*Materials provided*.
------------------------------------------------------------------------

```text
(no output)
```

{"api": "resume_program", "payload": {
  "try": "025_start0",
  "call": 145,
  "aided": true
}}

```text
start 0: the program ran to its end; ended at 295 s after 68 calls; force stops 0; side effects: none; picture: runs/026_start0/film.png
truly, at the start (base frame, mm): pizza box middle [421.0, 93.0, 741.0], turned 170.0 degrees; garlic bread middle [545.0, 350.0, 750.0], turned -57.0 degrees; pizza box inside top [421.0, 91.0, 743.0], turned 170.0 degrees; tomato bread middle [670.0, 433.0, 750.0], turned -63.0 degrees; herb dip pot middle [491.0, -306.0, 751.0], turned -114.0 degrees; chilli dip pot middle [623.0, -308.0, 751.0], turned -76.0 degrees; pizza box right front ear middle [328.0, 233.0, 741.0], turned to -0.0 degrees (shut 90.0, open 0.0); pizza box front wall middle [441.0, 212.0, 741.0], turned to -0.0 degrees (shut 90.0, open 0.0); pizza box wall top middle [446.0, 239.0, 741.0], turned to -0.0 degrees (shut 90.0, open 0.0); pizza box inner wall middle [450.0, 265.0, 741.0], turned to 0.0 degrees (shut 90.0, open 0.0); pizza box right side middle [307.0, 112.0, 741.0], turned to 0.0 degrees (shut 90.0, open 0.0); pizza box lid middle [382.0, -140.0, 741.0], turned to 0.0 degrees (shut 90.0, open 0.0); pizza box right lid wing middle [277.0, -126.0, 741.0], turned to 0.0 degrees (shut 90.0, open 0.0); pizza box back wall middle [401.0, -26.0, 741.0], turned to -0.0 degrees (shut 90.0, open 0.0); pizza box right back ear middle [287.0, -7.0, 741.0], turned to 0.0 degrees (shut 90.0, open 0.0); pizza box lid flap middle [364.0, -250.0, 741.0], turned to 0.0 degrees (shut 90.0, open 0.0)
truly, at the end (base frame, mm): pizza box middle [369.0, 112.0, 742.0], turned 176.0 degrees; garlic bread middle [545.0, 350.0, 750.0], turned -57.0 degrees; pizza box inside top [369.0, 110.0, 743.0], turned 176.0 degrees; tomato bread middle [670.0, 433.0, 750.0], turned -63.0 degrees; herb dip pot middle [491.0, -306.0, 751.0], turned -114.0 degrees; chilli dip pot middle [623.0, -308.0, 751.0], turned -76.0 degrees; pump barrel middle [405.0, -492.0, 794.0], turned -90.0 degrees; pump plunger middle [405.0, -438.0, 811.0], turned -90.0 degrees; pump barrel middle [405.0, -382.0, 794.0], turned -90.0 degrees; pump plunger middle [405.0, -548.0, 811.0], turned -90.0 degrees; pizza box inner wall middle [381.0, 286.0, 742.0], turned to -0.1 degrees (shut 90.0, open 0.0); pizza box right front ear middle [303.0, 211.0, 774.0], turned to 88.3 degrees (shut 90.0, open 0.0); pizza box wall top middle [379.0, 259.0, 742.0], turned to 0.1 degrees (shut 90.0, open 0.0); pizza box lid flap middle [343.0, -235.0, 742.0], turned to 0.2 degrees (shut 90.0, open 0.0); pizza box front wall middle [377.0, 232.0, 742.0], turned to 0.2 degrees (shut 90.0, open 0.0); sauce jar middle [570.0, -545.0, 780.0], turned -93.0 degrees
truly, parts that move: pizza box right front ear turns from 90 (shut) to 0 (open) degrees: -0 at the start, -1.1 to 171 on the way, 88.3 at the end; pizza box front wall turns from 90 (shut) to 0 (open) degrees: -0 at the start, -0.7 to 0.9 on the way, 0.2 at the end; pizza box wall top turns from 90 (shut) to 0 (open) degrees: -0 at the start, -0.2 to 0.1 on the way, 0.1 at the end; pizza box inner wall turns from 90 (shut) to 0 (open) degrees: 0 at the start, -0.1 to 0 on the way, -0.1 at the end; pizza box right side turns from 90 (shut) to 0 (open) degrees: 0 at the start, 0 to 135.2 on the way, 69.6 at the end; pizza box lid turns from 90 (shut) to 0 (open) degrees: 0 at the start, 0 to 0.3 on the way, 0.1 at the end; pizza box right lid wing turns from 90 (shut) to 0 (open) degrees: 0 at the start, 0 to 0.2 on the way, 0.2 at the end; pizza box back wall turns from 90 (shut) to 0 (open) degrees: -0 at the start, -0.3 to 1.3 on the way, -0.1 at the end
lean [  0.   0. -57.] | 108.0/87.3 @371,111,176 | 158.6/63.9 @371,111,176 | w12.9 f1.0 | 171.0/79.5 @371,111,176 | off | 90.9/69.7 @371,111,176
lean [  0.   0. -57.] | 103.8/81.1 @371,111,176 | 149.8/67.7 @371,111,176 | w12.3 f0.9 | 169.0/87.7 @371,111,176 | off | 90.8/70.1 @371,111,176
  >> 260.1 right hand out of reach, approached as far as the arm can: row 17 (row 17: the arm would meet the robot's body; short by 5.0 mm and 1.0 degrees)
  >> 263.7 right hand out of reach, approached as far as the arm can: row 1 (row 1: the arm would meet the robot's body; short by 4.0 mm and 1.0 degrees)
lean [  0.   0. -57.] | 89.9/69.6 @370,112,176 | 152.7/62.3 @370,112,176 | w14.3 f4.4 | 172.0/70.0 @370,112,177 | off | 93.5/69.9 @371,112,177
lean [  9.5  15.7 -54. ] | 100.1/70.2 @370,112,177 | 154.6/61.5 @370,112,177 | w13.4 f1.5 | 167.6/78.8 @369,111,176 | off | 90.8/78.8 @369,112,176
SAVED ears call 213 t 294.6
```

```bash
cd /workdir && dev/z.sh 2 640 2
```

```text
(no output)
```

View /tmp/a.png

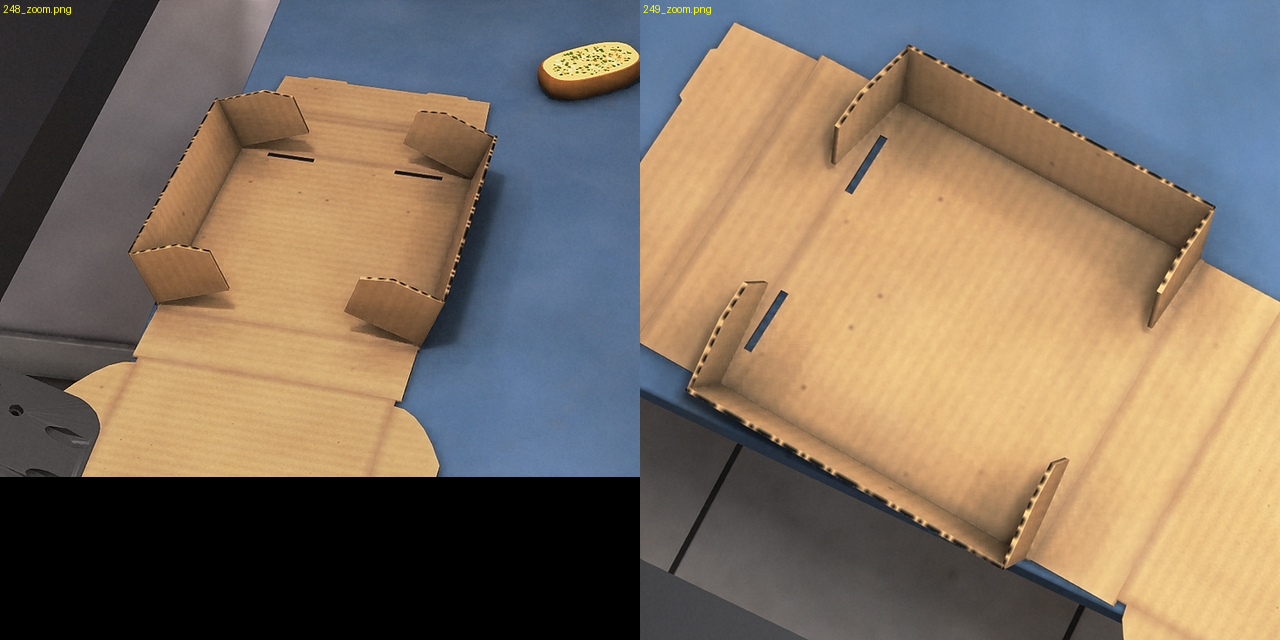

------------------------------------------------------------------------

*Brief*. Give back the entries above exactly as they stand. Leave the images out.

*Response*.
```text
(no output)
```

{"api": "resume_program", "payload": {
  "try": "025_start0",
  "call": 145,
  "aided": true
}}

```text
start 0: the program ran to its end; ended at 295 s after 68 calls; force stops 0; side effects: none; picture: runs/026_start0/film.png
truly, at the start (base frame, mm): pizza box middle [421.0, 93.0, 741.0], turned 170.0 degrees; garlic bread middle [545.0, 350.0, 750.0], turned -57.0 degrees; pizza box inside top [421.0, 91.0, 743.0], turned 170.0 degrees; tomato bread middle [670.0, 433.0, 750.0], turned -63.0 degrees; herb dip pot middle [491.0, -306.0, 751.0], turned -114.0 degrees; chilli dip pot middle [623.0, -308.0, 751.0], turned -76.0 degrees; pizza box right front ear middle [328.0, 233.0, 741.0], turned to -0.0 degrees (shut 90.0, open 0.0); pizza box front wall middle [441.0, 212.0, 741.0], turned to -0.0 degrees (shut 90.0, open 0.0); pizza box wall top middle [446.0, 239.0, 741.0], turned to -0.0 degrees (shut 90.0, open 0.0); pizza box inner wall middle [450.0, 265.0, 741.0], turned to 0.0 degrees (shut 90.0, open 0.0); pizza box right side middle [307.0, 112.0, 741.0], turned to 0.0 degrees (shut 90.0, open 0.0); pizza box lid middle [382.0, -140.0, 741.0], turned to 0.0 degrees (shut 90.0, open 0.0); pizza box right lid wing middle [277.0, -126.0, 741.0], turned to 0.0 degrees (shut 90.0, open 0.0); pizza box back wall middle [401.0, -26.0, 741.0], turned to -0.0 degrees (shut 90.0, open 0.0); pizza box right back ear middle [287.0, -7.0, 741.0], turned to 0.0 degrees (shut 90.0, open 0.0); pizza box lid flap middle [364.0, -250.0, 741.0], turned to 0.0 degrees (shut 90.0, open 0.0)
truly, at the end (base frame, mm): pizza box middle [369.0, 112.0, 742.0], turned 176.0 degrees; garlic bread middle [545.0, 350.0, 750.0], turned -57.0 degrees; pizza box inside top [369.0, 110.0, 743.0], turned 176.0 degrees; tomato bread middle [670.0, 433.0, 750.0], turned -63.0 degrees; herb dip pot middle [491.0, -306.0, 751.0], turned -114.0 degrees; chilli dip pot middle [623.0, -308.0, 751.0], turned -76.0 degrees; pump barrel middle [405.0, -492.0, 794.0], turned -90.0 degrees; pump plunger middle [405.0, -438.0, 811.0], turned -90.0 degrees; pump barrel middle [405.0, -382.0, 794.0], turned -90.0 degrees; pump plunger middle [405.0, -548.0, 811.0], turned -90.0 degrees; pizza box inner wall middle [381.0, 286.0, 742.0], turned to -0.1 degrees (shut 90.0, open 0.0); pizza box right front ear middle [303.0, 211.0, 774.0], turned to 88.3 degrees (shut 90.0, open 0.0); pizza box wall top middle [379.0, 259.0, 742.0], turned to 0.1 degrees (shut 90.0, open 0.0); pizza box lid flap middle [343.0, -235.0, 742.0], turned to 0.2 degrees (shut 90.0, open 0.0); pizza box front wall middle [377.0, 232.0, 742.0], turned to 0.2 degrees (shut 90.0, open 0.0); sauce jar middle [570.0, -545.0, 780.0], turned -93.0 degrees
truly, parts that move: pizza box right front ear turns from 90 (shut) to 0 (open) degrees: -0 at the start, -1.1 to 171 on the way, 88.3 at the end; pizza box front wall turns from 90 (shut) to 0 (open) degrees: -0 at the start, -0.7 to 0.9 on the way, 0.2 at the end; pizza box wall top turns from 90 (shut) to 0 (open) degrees: -0 at the start, -0.2 to 0.1 on the way, 0.1 at the end; pizza box inner wall turns from 90 (shut) to 0 (open) degrees: 0 at the start, -0.1 to 0 on the way, -0.1 at the end; pizza box right side turns from 90 (shut) to 0 (open) degrees: 0 at the start, 0 to 135.2 on the way, 69.6 at the end; pizza box lid turns from 90 (shut) to 0 (open) degrees: 0 at the start, 0 to 0.3 on the way, 0.1 at the end; pizza box right lid wing turns from 90 (shut) to 0 (open) degrees: 0 at the start, 0 to 0.2 on the way, 0.2 at the end; pizza box back wall turns from 90 (shut) to 0 (open) degrees: -0 at the start, -0.3 to 1.3 on the way, -0.1 at the end
lean [  0.   0. -57.] | 108.0/87.3 @371,111,176 | 158.6/63.9 @371,111,176 | w12.9 f1.0 | 171.0/79.5 @371,111,176 | off | 90.9/69.7 @371,111,176
lean [  0.   0. -57.] | 103.8/81.1 @371,111,176 | 149.8/67.7 @371,111,176 | w12.3 f0.9 | 169.0/87.7 @371,111,176 | off | 90.8/70.1 @371,111,176
  >> 260.1 right hand out of reach, approached as far as the arm can: row 17 (row 17: the arm would meet the robot's body; short by 5.0 mm and 1.0 degrees)
  >> 263.7 right hand out of reach, approached as far as the arm can: row 1 (row 1: the arm would meet the robot's body; short by 4.0 mm and 1.0 degrees)
lean [  0.   0. -57.] | 89.9/69.6 @370,112,176 | 152.7/62.3 @370,112,176 | w14.3 f4.4 | 172.0/70.0 @370,112,177 | off | 93.5/69.9 @371,112,177
lean [  9.5  15.7 -54. ] | 100.1/70.2 @370,112,177 | 154.6/61.5 @370,112,177 | w13.4 f1.5 | 167.6/78.8 @369,111,176 | off | 90.8/78.8 @369,112,176
SAVED ears call 213 t 294.6
```

```bash
cd /workdir && dev/z.sh 2 640 2
```

```text
(no output)
```

View /tmp/a.png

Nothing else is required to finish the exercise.